With the new Evil Dead, you just don't find yourself invested in any of the characters or caring about what they've been through. That'd be fine if Evil Dead was a movie like A Nightmare on Elm Street, where you at least have an iconic bad guy to cheer for even if you don't care about the actors, but Evil Dead doesn't have that. It never did. Evil Dead has a book - the Necronomicon. And unless that book sprouts arms, legs, and starts carrying an axe, I don't think I'm gonna be cheering for it in a modern horror flick any time soon.
It's also supposed to be a pure horror movie, like the original Evil Dead, so it doesn't have the campy feel of Evil Dead 2 or Army of Darkness. While that's fine in itself, as a horror movie, it fails to deliver any scares. The official poster describes it as "The most terrifying film you will ever experience", when in fact, it's nothing of the sort. Not even remotely. This movie didn't make me jump or startle me even once. There was no sense of tension or urgency to it whatsoever. Instead, it just felt like a paint-by-numbers exercise in, "forget the scares, let's just see how much more blood we can splatter as time goes by." But you feel no sense of panic or dread while it's all happening.
The original Evil Dead film was nerve-racking as hell, and its sequels had plenty of jump-worthy moments too. Tension... it matters.
The director (Fede Alvarez) obviously tried to pay homage to Sam Raimi's classic work a few times by having the camera move quickly through the woods. Nice try, but unfortunately, his camera work pales in comparison with Raimi's techniques. With Raimi, you felt like the camera was absolutely out of control as it sped through the woods like some unstoppable, unseen force hellbent on destroying anything in its path. You didn't know if it was going to catch up with Ash or crash right into a tree, and all you could do while this happened was hold your breath and grip the edges of your seat. I still feel on edge when I watch those movies to this day, and I've seen them countless times.
None of that happens in the new film. It feels too polished... the camera just glides past the trees at a fast pace. There's no urgency to it, and you don't get the sense that you're seeing the world fly by through the eyes of some reckless demonic force.
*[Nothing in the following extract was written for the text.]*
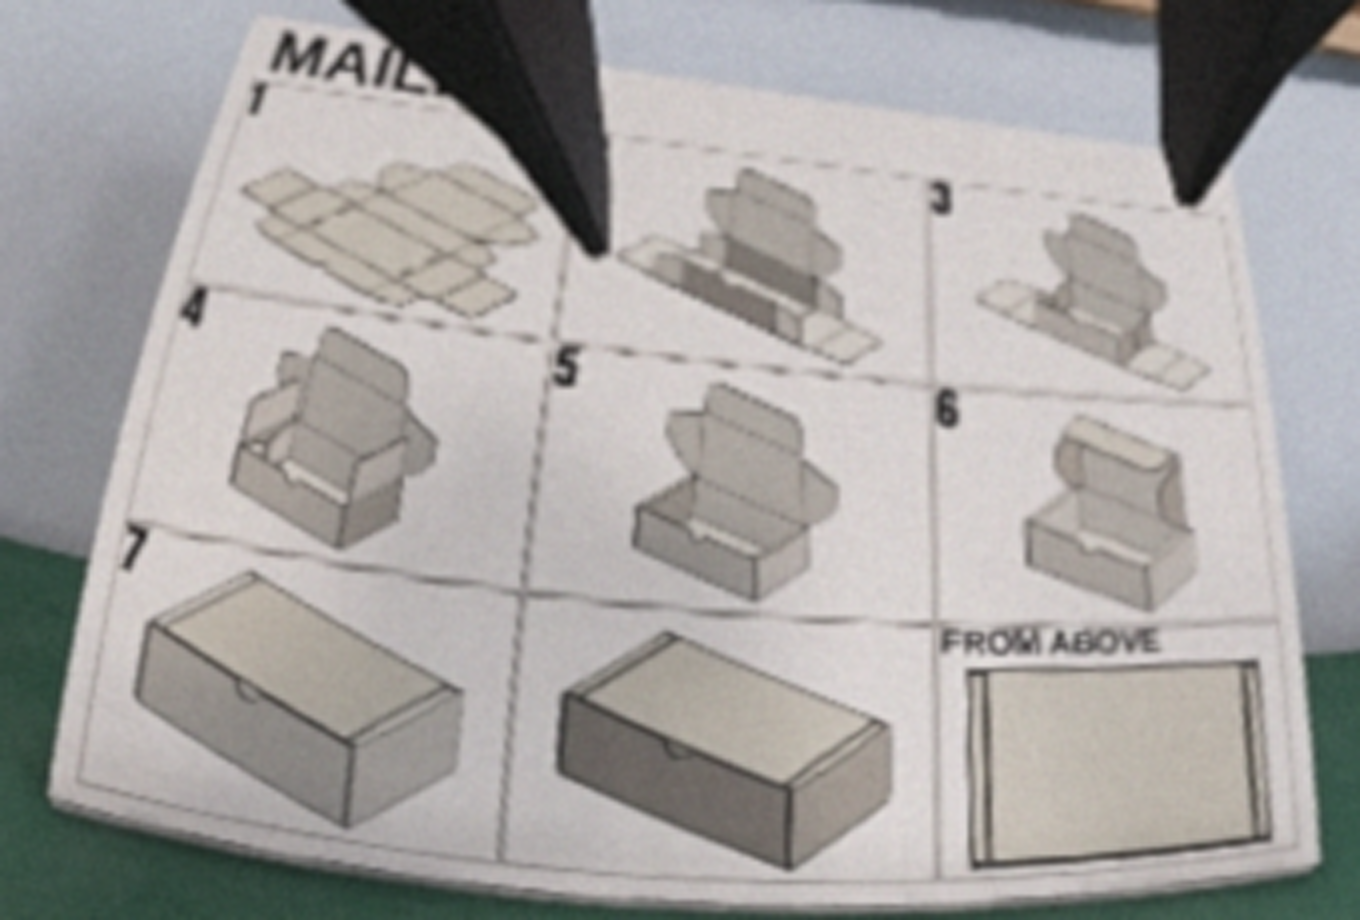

No cameras mounted to bicycles here. No crew members or equipment in any danger.
Sam Raimi made you feel like he was literally ramming his film camera into things just to pull off a crazy shot, endangering both his equipment and his crew. That's not the case with the new Evil Dead. With this one, you get the feeling they were more concerned about protecting their expensive film equipment than going for glory in any of the shots. Perhaps, to create engaging horror on film, one must experience a little horror while actually filming it.
In the end, Evil Dead (2013) is a visually entertaining modern horror flick with a fairly heavy amount of carnage in it, but it's also completely forgettable due to the inferior camera work, bland characters, and a complete lack of tension. You may have a good time watching it with friends for the first time if you like enjoy ridiculous gore scenes, just don't expect it to appear in your required annual horror film viewing rotation.
I'm sure some of you have already seen the movie, so feel free to post your opinions about it in this thread and I'll be happy to blab with ya about all things Evil Dead.
One last thing: If you do decide to check out the movie, be sure to keep watching past the end credits for something that will put a big smile on your face.